Sholat adalah ibadah wajib yang harus dilakukan oleh setiap
muslim dalam keadaan apapun. Bahkan ketika tidak mampu berdiri, boleh dengan
duduk atau berbaring. Tapi bolehkah sholat sunnah dengan duduk jika tidak
sakit? Untuk menjawab pertanyaan akhi Wawan, perlu diperhatikan beberapa poin
berikut untuk selanjutnya dapat diambil sebuah istimbath atau kesimpulan hukum.
Pertama, shalat adalah ibadah yang harus mengikuti tata cara
hingga bacaannya dari Rasulullah saw.
Sebagaimana beliau saw tegaskan, “Shalatlah sebagaimana
kalian melihat aku shalat.” (HR. Bukhari). “Melihat” beliau shalat bermakna
harus ada dalil yang melandasi, sebagaimana yang tertera dalam rangkaian
hadits-hadits.
Kedua, hukum shalat secara umum (fardhu dan sunnah) terkait
dengan kemampuan orang yang shalat diatur dengan tidak ada paksaan atau
semampunya. Sebagaimana dilegitimasikan oleh Rasul saw, “Shalatlah sambil
berdiri, maka jika tidak mampu diperkenankan dengan duduk, dan jika tidak mampu
lagi (duduk), maka shalat dengan berbaring.” (HR. Bukhari).
Inilah yang disebut dengan rukhshah atau keringanan karena
ada udzur syar’i yang menghalangi kemampuan menunaikan shalat dengan berdiri
(hukum asal). Dalam kondisi rukhshah, baik dalam shalat fardhu maupun shalat
sunnah maka nilai pahalanya adalah sempurna, seperti yang melakukan dengan
berdiri. Demikian pula dalam shalat fardhu, jika masih mampu, maka tidak
diperkenankan melakukan seperti dengan dalih hukum adanya udzur syar’i.
Ketiga, adapun mengenai shalat sunnah, sebagaimana
disebutkan oleh Sayyid Sabiq dalam karya monumentalnya, Fikih Sunnah, ada hukum
khusus dalam shalat sunnah, yaitu terkait dibolehkannya menunaikanya sambil
duduk, meskipun ia masih mampu berdiri atau tidak ada udzur syar’i. Hal ini
juga sebagaimana dinyatakan oleh Imam Hasan al-Bashri yang berpendapat boleh
shalat sunnah dengan duduk.
Namun perlu diperhatikan, jika melihat dalil yang digunakan,
dapat katakan bahwa nilai pahalanya menjadi separuh dari yang tetap
melaksanakan sambil berdiri. Sebagaimana disebutkan dalam sebuah hadits, bahwa
Abdullah bin Amru bin al-Ash pernah bertanya kepada Rasul saw tentang seseorang
yang shalat sunnah sambil duduk. Rasulullah saw menjawab, “Dia mendapat separuh
dari shalat dengan berdiri.” (HR. Ahmad).
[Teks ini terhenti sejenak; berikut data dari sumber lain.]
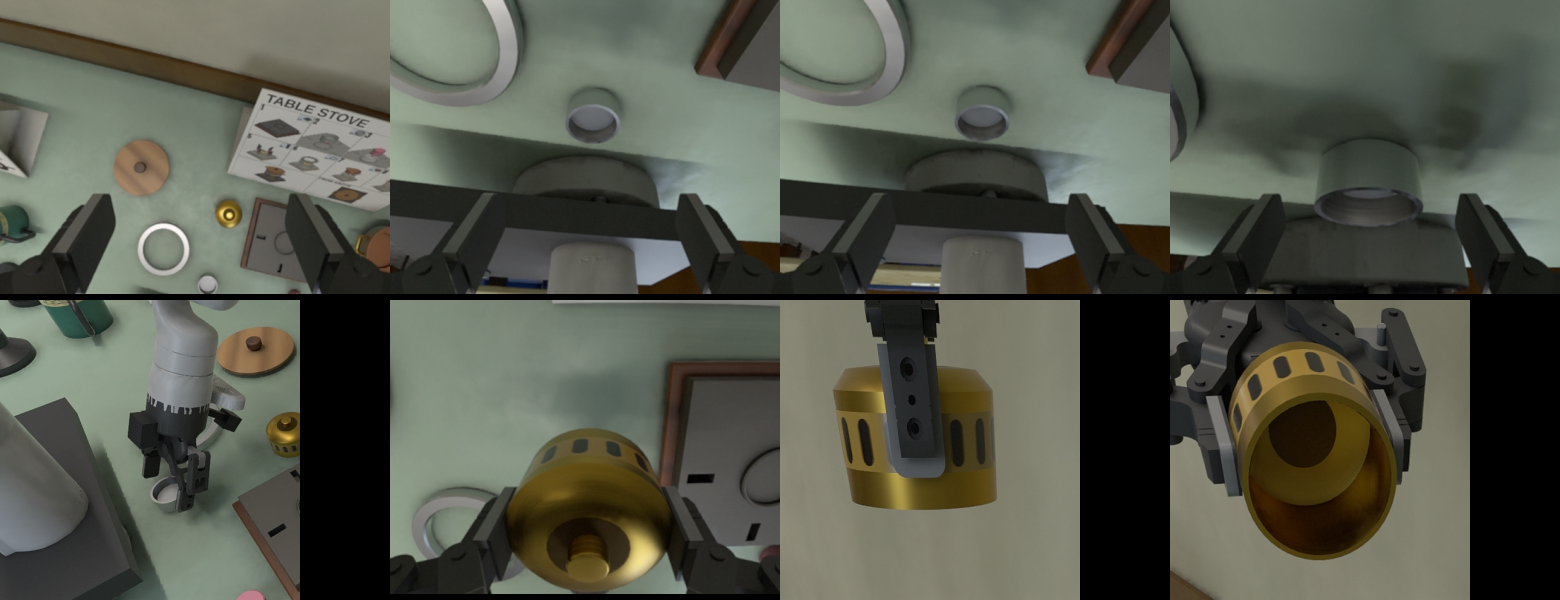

Legitimasi boleh shalat sunnah sambil duduk juga dikuatkan
dengan penjelasan Aisyah ra tentang shalat Malam Rasulullah saw, tepatnya
ketika ditanya oleh Abdullah bin Syaqiq. Aisyah menjawab, “Beliau shalat malam
sangat lama sambil berdiri dan kadang sambil duduk. Jika beliau melaksanakan
shalat malam dengan berdiri ketika membaca surah, maka demikian pula ketika
rukuk. Jika beliau melakukan shalat malam dengan duduk ketika membaca surah,
maka demikian pula ketika rukuk.” (HR. Muslim)
Keempat, Oleh karena itu, jika Anda melihat ada orang yang
shalat sunnah sambil duduk, maka ia diperkenankan oleh syariat. Namun tetap
lebih utama –jika tidak ada udzur—untuk melakukan dengan berdiri, normal
seperti hukum asalnya. Hal ini berdasarkan bunyi sabda Rasul saw, “Jika shalat
sambil berdiri, maka itu lebih afdhal. Jika shalat sambil duduk, maka pahalanya
separuh dari yang berdiri. Barangsiapa shalat sambil tidur, itu separuh dari
pahala orang yang duduk.” (HR. Bukhari).
Dan penting dicatat, tentu legitimasi tersebut tidak tepat
jika dilakukan sebagai dalih “bermalas-malasan” shalat, setiap kali shalat
sunnah, dan terus dilakukan tanpa menghiraukan mengoptimalkan kemampuan.
Demikian pula lebih utama dihindari bila ditakutkan menjadi salah paham bagi
khalayak umum yang masih belum mengetahui tentang hukumnya.